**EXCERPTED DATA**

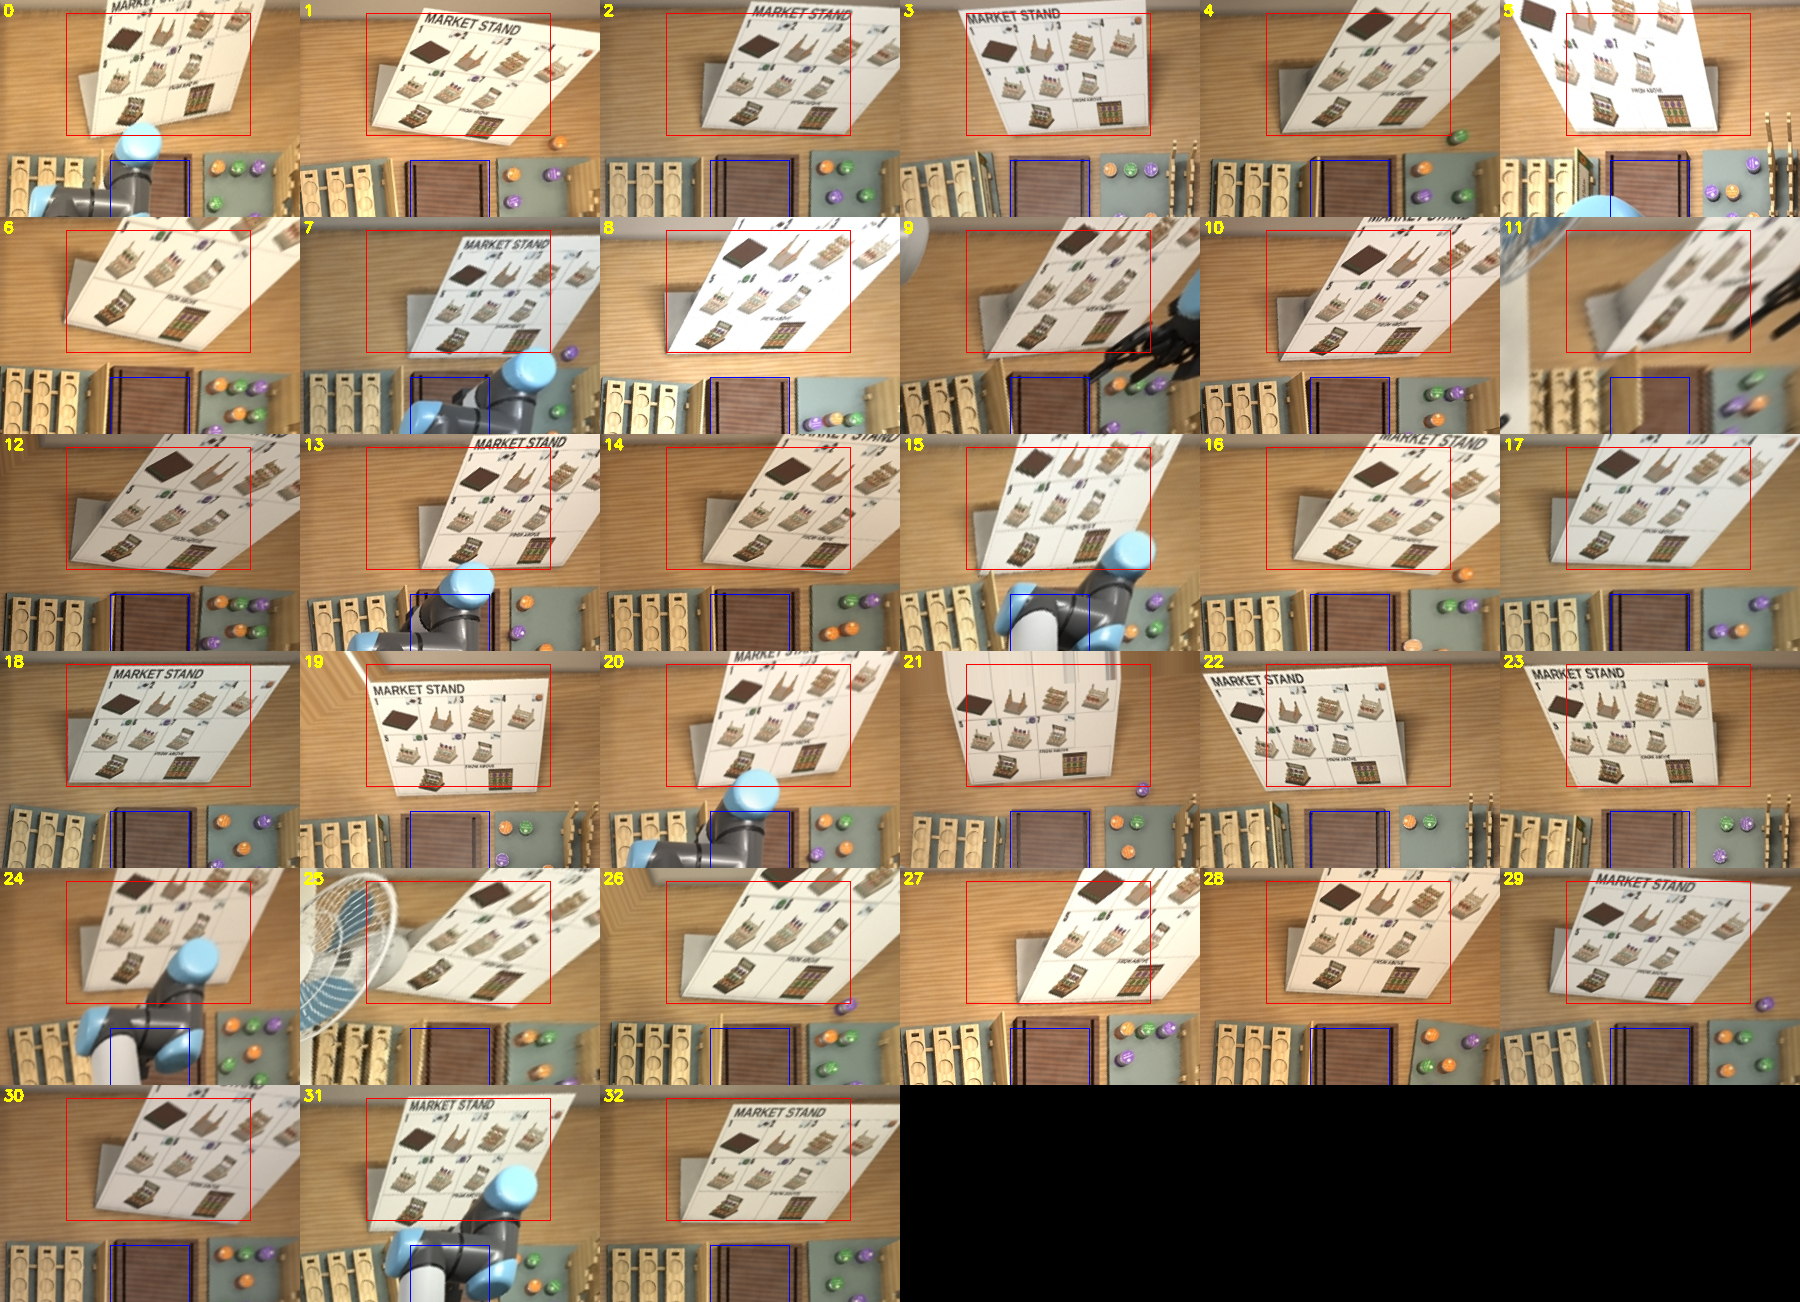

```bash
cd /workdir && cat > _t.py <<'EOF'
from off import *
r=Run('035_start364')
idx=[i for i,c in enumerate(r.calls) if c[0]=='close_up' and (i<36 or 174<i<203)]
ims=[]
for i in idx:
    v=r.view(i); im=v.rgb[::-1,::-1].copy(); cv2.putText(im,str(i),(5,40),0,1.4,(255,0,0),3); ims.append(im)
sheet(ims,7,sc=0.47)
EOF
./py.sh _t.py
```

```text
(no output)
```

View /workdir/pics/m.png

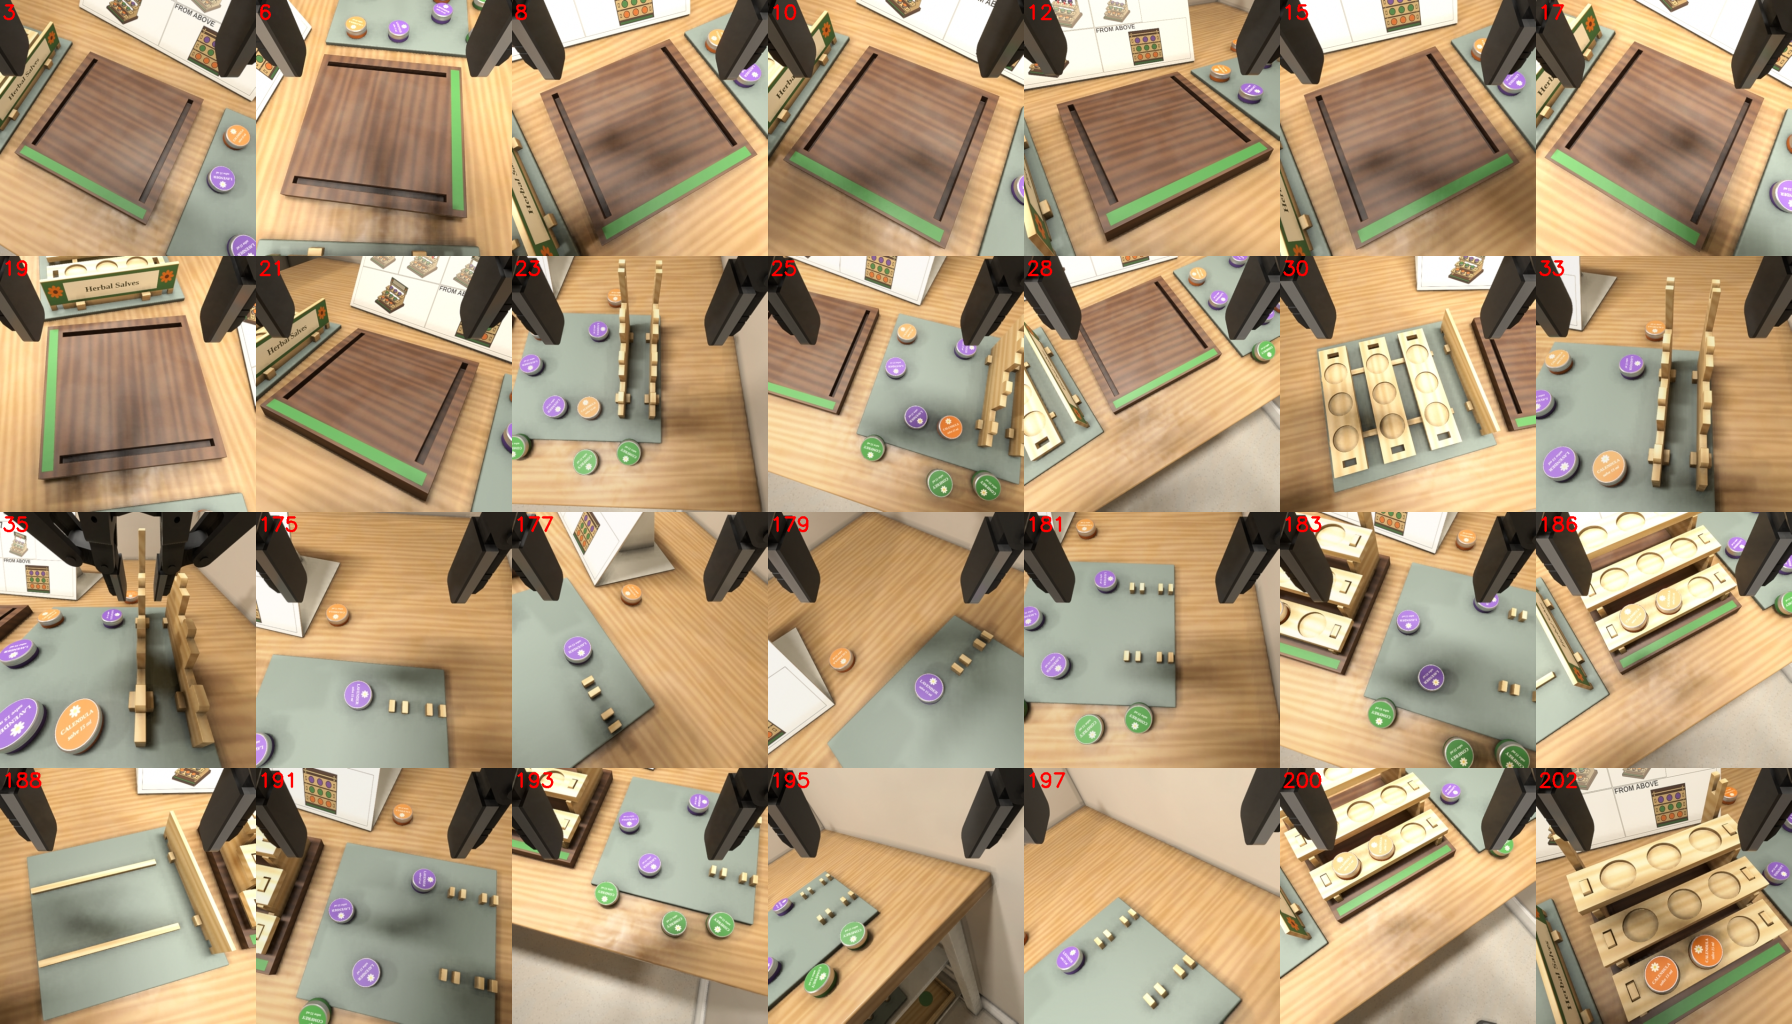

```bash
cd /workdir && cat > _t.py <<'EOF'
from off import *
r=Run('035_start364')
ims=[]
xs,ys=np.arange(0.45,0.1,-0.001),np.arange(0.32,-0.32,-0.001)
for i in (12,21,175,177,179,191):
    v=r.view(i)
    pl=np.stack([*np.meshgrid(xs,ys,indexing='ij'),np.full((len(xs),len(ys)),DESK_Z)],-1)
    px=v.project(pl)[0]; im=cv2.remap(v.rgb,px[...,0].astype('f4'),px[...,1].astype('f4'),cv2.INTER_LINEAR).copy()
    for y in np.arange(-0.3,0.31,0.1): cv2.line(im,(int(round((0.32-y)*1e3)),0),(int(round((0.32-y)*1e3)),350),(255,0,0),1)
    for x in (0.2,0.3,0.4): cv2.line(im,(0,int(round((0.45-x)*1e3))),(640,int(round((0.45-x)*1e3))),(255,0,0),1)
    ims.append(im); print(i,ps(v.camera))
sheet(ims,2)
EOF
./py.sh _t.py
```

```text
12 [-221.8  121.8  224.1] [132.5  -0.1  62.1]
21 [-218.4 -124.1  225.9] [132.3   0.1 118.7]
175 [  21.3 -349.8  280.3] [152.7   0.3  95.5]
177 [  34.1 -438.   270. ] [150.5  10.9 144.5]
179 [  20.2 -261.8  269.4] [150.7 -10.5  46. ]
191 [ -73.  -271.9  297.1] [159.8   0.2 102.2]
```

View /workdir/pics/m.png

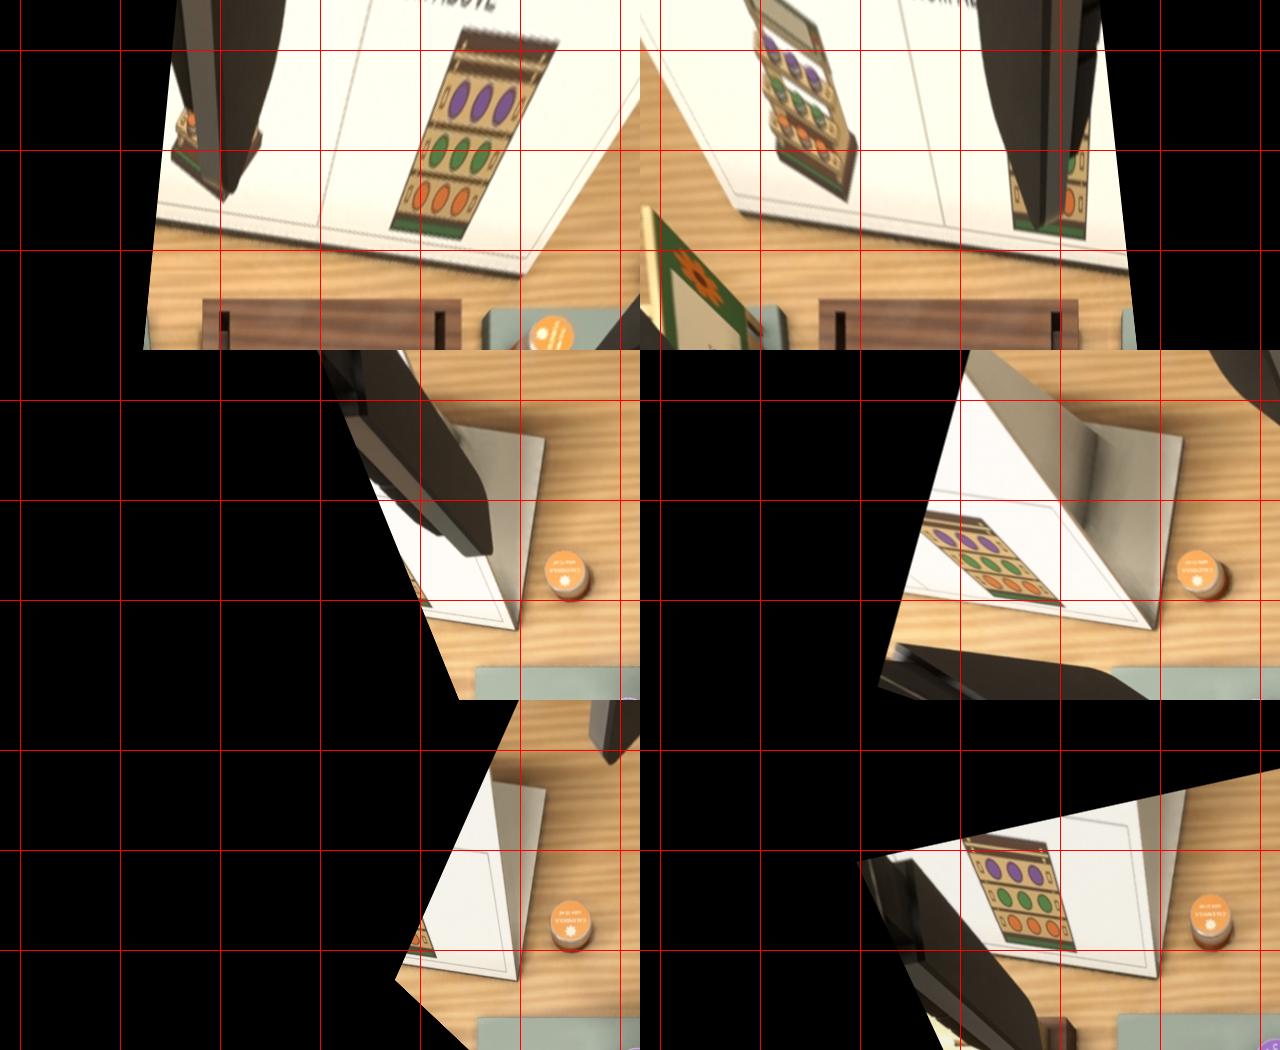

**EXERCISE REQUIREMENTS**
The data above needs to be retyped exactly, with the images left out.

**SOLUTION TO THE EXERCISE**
```bash
cd /workdir && cat > _t.py <<'EOF'
from off import *
r=Run('035_start364')
idx=[i for i,c in enumerate(r.calls) if c[0]=='close_up' and (i<36 or 174<i<203)]
ims=[]
for i in idx:
    v=r.view(i); im=v.rgb[::-1,::-1].copy(); cv2.putText(im,str(i),(5,40),0,1.4,(255,0,0),3); ims.append(im)
sheet(ims,7,sc=0.47)
EOF
./py.sh _t.py
```

```text
(no output)
```

View /workdir/pics/m.png


```bash
cd /workdir && cat > _t.py <<'EOF'
from off import *
r=Run('035_start364')
ims=[]
xs,ys=np.arange(0.45,0.1,-0.001),np.arange(0.32,-0.32,-0.001)
for i in (12,21,175,177,179,191):
    v=r.view(i)
    pl=np.stack([*np.meshgrid(xs,ys,indexing='ij'),np.full((len(xs),len(ys)),DESK_Z)],-1)
    px=v.project(pl)[0]; im=cv2.remap(v.rgb,px[...,0].astype('f4'),px[...,1].astype('f4'),cv2.INTER_LINEAR).copy()
    for y in np.arange(-0.3,0.31,0.1): cv2.line(im,(int(round((0.32-y)*1e3)),0),(int(round((0.32-y)*1e3)),350),(255,0,0),1)
    for x in (0.2,0.3,0.4): cv2.line(im,(0,int(round((0.45-x)*1e3))),(640,int(round((0.45-x)*1e3))),(255,0,0),1)
    ims.append(im); print(i,ps(v.camera))
sheet(ims,2)
EOF
./py.sh _t.py
```

```text
12 [-221.8  121.8  224.1] [132.5  -0.1  62.1]
21 [-218.4 -124.1  225.9] [132.3   0.1 118.7]
175 [  21.3 -349.8  280.3] [152.7   0.3  95.5]
177 [  34.1 -438.   270. ] [150.5  10.9 144.5]
179 [  20.2 -261.8  269.4] [150.7 -10.5  46. ]
191 [ -73.  -271.9  297.1] [159.8   0.2 102.2]
```

View /workdir/pics/m.png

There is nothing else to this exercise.